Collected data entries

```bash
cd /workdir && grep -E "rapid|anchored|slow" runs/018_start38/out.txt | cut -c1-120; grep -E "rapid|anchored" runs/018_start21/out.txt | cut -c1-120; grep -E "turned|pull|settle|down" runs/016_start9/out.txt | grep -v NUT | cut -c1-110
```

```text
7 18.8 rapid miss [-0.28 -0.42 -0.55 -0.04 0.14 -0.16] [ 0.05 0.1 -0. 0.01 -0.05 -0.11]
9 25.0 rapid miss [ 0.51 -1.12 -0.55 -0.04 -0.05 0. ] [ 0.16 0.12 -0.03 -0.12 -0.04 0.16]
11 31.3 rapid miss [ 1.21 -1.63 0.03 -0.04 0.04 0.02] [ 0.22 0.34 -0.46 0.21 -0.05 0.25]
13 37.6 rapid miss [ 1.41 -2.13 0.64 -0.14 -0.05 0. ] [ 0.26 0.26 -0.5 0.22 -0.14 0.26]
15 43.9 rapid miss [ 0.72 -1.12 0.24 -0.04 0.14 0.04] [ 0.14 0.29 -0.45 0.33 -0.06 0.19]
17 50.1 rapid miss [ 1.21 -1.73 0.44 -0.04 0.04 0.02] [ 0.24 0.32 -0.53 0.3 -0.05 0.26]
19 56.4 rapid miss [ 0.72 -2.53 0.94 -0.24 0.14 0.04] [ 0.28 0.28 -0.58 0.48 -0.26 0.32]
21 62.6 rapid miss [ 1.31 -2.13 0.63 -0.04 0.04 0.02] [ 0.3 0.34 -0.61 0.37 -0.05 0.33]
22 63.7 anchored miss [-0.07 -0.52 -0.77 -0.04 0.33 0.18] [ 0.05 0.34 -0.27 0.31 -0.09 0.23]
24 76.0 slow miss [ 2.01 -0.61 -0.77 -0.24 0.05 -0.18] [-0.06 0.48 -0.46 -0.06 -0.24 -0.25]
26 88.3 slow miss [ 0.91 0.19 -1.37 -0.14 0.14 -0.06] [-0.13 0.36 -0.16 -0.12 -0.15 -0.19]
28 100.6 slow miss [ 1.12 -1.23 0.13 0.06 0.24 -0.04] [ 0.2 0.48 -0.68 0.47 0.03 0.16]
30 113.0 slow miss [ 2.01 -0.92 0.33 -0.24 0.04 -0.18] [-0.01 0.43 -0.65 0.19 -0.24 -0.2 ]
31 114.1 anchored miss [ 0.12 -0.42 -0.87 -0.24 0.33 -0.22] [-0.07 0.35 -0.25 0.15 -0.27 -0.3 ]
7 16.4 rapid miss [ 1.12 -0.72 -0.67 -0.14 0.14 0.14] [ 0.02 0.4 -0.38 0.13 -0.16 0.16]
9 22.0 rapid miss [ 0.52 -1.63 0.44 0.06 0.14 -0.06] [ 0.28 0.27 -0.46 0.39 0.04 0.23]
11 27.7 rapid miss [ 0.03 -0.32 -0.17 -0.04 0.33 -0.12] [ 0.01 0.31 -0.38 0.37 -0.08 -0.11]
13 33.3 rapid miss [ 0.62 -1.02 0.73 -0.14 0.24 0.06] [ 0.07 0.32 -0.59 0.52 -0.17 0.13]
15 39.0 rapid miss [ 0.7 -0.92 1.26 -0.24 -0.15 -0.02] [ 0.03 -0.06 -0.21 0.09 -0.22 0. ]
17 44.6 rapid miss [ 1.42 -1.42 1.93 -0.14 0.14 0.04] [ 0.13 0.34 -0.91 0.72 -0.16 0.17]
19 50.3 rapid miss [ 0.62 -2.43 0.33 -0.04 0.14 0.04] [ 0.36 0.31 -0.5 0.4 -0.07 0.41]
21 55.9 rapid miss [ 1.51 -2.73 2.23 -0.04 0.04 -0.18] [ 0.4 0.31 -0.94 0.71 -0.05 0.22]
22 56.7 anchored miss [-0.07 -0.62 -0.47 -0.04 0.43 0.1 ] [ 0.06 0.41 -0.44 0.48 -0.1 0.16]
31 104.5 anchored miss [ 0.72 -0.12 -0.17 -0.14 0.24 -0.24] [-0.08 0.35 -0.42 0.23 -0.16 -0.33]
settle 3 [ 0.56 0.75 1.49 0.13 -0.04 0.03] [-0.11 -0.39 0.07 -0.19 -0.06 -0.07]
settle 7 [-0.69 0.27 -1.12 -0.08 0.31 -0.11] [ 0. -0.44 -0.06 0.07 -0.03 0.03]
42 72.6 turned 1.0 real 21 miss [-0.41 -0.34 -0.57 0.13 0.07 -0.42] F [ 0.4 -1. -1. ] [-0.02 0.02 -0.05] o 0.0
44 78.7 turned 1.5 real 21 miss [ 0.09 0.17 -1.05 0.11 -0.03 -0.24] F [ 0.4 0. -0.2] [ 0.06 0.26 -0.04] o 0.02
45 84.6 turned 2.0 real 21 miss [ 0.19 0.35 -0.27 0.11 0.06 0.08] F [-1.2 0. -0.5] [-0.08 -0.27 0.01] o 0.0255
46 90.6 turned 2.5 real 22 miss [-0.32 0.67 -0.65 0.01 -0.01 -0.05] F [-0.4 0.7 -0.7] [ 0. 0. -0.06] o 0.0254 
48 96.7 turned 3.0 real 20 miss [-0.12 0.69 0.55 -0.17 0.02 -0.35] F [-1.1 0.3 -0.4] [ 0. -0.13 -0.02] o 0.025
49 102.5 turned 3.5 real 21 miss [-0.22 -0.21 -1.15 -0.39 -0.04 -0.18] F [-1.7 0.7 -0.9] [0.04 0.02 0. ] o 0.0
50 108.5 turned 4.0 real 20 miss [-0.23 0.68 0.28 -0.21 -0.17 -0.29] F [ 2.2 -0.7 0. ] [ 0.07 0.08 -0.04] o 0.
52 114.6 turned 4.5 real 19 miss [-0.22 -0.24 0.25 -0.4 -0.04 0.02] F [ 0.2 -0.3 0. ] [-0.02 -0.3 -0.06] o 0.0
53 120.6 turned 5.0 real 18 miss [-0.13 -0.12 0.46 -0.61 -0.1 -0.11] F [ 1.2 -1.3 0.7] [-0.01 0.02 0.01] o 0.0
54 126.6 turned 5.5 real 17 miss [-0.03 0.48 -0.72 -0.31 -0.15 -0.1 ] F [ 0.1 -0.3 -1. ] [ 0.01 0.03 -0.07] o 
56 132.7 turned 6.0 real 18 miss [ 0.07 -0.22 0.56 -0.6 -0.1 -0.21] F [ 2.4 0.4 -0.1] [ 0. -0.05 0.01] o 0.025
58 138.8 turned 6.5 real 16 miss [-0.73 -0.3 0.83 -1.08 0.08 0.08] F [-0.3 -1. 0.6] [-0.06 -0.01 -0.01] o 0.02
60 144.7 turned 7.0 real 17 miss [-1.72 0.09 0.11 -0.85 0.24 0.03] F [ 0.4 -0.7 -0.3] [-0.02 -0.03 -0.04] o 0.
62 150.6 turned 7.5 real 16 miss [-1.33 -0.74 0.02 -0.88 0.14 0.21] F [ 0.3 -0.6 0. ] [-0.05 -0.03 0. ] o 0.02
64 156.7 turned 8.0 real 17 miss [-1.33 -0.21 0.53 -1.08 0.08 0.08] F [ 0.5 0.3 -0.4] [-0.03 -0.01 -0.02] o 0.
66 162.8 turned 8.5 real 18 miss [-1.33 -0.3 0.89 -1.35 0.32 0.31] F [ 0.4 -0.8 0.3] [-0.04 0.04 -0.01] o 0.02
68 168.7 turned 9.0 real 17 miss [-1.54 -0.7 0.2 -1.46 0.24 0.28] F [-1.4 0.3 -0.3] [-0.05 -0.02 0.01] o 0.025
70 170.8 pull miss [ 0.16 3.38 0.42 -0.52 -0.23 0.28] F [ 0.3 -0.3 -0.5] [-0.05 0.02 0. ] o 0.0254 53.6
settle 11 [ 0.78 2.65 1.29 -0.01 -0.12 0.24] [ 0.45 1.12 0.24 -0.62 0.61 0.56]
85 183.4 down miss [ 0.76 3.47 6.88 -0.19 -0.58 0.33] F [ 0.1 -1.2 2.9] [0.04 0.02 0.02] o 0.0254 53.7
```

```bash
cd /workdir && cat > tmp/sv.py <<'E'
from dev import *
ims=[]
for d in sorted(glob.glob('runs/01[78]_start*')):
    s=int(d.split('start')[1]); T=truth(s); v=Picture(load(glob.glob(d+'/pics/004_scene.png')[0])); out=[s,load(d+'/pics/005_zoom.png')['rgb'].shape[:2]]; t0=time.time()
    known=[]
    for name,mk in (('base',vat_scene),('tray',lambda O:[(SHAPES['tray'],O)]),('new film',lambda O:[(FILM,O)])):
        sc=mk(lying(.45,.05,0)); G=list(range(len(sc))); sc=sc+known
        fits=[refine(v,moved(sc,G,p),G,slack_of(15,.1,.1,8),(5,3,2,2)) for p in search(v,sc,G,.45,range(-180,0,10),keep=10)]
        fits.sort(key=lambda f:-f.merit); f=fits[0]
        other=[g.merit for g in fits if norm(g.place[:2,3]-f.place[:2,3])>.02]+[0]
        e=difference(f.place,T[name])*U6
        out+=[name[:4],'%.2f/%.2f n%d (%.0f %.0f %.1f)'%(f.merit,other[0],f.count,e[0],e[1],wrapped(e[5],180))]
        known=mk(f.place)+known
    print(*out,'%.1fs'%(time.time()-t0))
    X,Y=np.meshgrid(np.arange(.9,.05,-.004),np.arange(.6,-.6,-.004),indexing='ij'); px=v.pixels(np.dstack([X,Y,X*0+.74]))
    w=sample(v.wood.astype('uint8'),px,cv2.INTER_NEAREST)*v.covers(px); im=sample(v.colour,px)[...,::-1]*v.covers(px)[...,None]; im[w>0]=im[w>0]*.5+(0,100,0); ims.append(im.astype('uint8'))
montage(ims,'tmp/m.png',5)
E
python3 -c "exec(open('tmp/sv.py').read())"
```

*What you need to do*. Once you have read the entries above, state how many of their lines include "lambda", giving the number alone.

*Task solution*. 2